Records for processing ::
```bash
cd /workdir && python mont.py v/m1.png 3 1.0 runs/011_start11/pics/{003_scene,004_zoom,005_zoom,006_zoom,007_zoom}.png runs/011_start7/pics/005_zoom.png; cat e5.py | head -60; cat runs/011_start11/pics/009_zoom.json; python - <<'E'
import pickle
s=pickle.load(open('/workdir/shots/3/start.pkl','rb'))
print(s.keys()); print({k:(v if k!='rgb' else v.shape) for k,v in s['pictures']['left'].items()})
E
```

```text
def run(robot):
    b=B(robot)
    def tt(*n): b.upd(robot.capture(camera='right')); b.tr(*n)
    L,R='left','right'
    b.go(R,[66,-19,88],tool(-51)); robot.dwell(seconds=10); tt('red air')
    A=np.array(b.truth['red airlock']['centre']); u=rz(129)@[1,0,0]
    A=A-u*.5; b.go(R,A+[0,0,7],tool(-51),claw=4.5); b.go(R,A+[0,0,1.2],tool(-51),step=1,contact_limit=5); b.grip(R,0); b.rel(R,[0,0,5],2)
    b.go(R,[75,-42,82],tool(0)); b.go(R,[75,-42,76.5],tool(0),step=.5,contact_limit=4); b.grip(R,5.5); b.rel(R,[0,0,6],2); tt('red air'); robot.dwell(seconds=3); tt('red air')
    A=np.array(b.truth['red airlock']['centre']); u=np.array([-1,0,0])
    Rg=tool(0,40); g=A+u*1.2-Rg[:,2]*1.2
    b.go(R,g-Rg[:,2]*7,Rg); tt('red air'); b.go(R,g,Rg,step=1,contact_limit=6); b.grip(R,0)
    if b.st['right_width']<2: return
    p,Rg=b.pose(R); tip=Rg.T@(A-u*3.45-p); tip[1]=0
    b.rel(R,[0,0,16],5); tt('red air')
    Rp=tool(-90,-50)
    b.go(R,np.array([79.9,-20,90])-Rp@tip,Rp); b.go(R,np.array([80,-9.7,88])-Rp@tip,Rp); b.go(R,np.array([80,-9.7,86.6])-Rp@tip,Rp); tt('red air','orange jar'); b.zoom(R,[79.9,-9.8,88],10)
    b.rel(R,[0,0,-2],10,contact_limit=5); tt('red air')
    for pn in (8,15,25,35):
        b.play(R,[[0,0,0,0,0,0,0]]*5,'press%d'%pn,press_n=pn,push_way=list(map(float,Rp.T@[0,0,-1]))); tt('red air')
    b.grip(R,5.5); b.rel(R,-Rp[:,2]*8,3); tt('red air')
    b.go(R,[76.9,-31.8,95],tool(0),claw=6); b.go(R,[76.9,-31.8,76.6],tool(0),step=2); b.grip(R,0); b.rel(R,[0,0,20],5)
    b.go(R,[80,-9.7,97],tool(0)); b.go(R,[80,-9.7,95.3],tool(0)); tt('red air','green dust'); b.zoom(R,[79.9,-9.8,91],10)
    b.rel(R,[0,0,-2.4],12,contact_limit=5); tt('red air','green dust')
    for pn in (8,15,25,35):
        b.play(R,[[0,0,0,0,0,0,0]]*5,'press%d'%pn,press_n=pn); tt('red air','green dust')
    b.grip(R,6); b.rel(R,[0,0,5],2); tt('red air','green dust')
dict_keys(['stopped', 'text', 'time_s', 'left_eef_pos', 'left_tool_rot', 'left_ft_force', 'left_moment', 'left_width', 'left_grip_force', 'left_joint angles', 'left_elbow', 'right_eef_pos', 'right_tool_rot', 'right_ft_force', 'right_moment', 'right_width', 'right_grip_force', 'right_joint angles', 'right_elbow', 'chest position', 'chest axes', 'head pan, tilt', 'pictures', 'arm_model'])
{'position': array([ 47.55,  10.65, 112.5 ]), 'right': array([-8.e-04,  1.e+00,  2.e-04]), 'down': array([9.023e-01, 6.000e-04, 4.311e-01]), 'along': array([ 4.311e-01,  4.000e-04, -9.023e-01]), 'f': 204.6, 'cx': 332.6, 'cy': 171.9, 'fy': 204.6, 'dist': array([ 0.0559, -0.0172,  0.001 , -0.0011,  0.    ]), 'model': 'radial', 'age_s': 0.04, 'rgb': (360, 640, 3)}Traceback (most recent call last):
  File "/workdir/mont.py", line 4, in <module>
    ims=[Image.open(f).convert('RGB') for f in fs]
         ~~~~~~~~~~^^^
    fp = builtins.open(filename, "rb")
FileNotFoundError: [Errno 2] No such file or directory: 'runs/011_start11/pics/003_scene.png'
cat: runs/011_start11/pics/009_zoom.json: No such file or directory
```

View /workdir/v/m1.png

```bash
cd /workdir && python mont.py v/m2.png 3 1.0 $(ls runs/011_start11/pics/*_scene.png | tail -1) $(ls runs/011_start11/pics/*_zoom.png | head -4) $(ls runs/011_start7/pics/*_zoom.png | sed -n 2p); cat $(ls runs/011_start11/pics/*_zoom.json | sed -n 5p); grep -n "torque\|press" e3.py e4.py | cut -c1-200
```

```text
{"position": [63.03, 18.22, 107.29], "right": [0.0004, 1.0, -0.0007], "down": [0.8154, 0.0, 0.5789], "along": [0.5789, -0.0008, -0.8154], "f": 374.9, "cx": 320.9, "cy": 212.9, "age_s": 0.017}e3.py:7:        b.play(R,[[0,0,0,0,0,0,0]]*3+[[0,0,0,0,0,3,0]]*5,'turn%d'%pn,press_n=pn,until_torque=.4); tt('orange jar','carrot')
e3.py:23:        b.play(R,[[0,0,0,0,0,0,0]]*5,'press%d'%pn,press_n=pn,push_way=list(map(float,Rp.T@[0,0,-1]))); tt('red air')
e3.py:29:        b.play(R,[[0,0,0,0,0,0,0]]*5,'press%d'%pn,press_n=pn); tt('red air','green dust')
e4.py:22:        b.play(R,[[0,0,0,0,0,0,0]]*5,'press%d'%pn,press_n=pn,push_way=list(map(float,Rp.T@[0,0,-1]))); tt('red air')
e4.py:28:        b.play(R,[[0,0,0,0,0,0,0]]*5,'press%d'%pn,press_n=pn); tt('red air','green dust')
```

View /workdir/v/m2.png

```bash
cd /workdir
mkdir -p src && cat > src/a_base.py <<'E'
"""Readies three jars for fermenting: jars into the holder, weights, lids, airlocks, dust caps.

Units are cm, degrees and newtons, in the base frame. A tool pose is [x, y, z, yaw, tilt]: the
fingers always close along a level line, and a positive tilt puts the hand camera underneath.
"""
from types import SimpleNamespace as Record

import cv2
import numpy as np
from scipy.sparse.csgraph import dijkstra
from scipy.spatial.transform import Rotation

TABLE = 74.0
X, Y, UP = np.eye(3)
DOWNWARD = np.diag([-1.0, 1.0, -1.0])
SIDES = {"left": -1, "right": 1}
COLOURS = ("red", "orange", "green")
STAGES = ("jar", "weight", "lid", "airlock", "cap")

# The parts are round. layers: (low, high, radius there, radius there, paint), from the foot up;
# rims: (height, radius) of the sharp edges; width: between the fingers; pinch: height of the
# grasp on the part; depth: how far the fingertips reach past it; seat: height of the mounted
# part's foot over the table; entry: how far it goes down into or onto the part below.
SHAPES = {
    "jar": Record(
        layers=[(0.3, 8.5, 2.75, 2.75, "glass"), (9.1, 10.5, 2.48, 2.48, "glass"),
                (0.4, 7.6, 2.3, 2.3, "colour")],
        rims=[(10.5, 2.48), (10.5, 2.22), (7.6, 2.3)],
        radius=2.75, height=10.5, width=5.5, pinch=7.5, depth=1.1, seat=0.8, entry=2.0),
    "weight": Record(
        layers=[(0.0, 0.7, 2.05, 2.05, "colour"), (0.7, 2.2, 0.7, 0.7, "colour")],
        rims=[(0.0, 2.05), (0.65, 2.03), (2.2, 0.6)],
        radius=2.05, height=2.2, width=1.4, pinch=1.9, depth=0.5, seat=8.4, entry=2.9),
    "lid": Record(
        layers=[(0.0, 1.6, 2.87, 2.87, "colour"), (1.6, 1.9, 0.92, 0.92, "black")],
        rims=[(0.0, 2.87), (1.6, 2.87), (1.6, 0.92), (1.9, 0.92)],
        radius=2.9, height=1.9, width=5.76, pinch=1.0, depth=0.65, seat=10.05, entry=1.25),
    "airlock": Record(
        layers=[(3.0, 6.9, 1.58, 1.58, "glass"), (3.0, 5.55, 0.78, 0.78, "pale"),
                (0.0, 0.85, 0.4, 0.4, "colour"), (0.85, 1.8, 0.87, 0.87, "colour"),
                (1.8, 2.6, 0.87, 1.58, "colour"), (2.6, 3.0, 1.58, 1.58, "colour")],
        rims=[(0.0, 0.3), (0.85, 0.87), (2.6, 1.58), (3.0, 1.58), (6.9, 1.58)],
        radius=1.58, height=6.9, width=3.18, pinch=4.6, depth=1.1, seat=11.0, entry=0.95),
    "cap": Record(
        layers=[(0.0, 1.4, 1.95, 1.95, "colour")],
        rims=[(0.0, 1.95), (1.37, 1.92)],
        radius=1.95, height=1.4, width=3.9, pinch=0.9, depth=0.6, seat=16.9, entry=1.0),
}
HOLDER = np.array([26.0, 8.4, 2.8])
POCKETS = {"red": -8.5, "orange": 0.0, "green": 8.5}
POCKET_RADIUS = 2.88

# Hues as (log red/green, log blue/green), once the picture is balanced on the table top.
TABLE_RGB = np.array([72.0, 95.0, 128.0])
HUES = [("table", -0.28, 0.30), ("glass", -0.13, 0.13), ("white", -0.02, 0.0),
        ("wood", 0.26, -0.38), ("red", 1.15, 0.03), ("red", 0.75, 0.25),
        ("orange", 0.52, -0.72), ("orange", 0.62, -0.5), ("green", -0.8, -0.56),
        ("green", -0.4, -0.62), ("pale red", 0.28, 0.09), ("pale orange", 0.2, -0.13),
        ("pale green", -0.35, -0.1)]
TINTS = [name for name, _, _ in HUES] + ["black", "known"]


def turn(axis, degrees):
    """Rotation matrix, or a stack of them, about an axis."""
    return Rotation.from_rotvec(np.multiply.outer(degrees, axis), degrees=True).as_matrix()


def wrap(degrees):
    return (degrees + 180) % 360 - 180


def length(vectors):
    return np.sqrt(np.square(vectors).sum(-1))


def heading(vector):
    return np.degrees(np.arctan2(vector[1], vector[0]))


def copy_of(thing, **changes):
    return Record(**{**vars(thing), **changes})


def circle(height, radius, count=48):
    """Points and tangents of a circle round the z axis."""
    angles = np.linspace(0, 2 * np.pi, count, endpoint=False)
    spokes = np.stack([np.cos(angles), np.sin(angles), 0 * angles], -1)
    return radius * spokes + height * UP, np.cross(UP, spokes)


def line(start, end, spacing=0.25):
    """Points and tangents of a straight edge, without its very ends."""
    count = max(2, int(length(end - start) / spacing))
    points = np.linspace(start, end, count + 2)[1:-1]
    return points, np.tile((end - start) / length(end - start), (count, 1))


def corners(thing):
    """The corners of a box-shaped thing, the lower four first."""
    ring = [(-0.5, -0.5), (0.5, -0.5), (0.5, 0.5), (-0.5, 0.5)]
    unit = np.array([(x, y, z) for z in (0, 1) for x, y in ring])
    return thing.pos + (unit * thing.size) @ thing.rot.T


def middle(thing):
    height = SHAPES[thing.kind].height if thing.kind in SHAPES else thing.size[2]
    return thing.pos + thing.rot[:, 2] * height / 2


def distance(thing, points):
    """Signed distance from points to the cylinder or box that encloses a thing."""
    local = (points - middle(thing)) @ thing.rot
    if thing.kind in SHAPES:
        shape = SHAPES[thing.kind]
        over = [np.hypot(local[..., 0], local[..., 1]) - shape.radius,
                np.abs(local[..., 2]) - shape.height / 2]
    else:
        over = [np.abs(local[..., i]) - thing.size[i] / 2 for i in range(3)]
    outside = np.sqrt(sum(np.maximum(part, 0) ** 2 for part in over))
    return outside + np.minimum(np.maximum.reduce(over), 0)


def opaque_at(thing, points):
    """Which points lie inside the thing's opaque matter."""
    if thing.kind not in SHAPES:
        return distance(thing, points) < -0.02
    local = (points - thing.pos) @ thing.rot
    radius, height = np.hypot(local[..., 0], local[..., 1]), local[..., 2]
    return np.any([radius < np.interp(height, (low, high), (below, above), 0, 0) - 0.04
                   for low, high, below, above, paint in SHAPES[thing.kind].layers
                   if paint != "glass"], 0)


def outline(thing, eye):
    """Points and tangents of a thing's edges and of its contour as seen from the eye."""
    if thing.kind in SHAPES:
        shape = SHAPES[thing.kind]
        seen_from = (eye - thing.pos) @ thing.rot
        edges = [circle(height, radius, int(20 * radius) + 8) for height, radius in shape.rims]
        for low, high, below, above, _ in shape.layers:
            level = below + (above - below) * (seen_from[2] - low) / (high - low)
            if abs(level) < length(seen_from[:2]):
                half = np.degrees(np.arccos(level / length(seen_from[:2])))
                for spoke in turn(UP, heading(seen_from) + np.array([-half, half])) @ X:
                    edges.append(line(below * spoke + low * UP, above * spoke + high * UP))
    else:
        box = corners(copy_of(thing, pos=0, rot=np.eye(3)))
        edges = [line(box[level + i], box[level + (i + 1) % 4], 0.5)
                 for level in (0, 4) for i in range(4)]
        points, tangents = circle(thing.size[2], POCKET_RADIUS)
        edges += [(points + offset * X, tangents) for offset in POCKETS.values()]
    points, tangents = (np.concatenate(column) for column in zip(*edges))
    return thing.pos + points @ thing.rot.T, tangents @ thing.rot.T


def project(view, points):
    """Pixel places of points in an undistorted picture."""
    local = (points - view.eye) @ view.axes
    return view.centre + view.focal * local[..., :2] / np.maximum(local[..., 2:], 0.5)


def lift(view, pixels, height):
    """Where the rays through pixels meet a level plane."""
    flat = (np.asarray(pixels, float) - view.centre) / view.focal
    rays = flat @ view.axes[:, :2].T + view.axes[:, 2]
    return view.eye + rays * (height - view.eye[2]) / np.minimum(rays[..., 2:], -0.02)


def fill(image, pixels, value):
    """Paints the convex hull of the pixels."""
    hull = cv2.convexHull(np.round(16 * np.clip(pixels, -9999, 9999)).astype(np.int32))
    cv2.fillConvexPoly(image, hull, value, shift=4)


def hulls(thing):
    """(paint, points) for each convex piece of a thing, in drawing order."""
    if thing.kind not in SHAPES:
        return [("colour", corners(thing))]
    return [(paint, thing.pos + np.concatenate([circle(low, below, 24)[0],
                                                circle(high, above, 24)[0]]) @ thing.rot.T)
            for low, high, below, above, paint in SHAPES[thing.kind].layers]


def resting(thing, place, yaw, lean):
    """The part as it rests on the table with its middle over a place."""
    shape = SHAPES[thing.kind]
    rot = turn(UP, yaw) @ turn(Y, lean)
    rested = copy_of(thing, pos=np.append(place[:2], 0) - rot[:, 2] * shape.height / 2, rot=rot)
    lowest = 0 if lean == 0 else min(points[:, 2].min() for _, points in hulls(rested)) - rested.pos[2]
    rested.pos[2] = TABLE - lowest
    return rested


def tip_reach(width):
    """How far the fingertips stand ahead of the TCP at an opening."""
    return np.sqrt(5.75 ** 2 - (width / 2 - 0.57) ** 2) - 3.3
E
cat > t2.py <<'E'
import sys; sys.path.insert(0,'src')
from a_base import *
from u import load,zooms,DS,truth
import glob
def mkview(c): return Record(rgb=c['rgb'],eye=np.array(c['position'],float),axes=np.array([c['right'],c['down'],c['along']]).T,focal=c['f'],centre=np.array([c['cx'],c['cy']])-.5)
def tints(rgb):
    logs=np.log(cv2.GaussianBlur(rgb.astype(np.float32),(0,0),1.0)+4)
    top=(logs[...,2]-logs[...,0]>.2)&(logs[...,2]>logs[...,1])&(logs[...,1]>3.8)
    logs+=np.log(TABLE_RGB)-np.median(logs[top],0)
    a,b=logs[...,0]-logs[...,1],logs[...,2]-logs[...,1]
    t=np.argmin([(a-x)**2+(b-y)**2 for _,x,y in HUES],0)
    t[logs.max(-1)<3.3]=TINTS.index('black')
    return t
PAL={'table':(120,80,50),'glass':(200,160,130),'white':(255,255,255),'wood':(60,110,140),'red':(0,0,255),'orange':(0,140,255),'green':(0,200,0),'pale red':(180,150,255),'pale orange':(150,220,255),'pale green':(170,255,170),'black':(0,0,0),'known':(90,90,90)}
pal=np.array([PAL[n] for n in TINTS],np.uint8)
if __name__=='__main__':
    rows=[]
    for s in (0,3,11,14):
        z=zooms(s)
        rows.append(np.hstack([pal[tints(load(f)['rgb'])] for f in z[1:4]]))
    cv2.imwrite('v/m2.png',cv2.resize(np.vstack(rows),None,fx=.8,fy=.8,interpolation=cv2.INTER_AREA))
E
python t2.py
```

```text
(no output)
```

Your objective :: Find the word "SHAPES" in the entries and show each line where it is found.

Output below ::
SHAPES = {
    height = SHAPES[thing.kind].height if thing.kind in SHAPES else thing.size[2]
    if thing.kind in SHAPES:
        shape = SHAPES[thing.kind]
    if thing.kind not in SHAPES:
                   for low, high, below, above, paint in SHAPES[thing.kind].layers
    if thing.kind in SHAPES:
        shape = SHAPES[thing.kind]
    if thing.kind not in SHAPES:
            for low, high, below, above, paint in SHAPES[thing.kind].layers]
    shape = SHAPES[thing.kind]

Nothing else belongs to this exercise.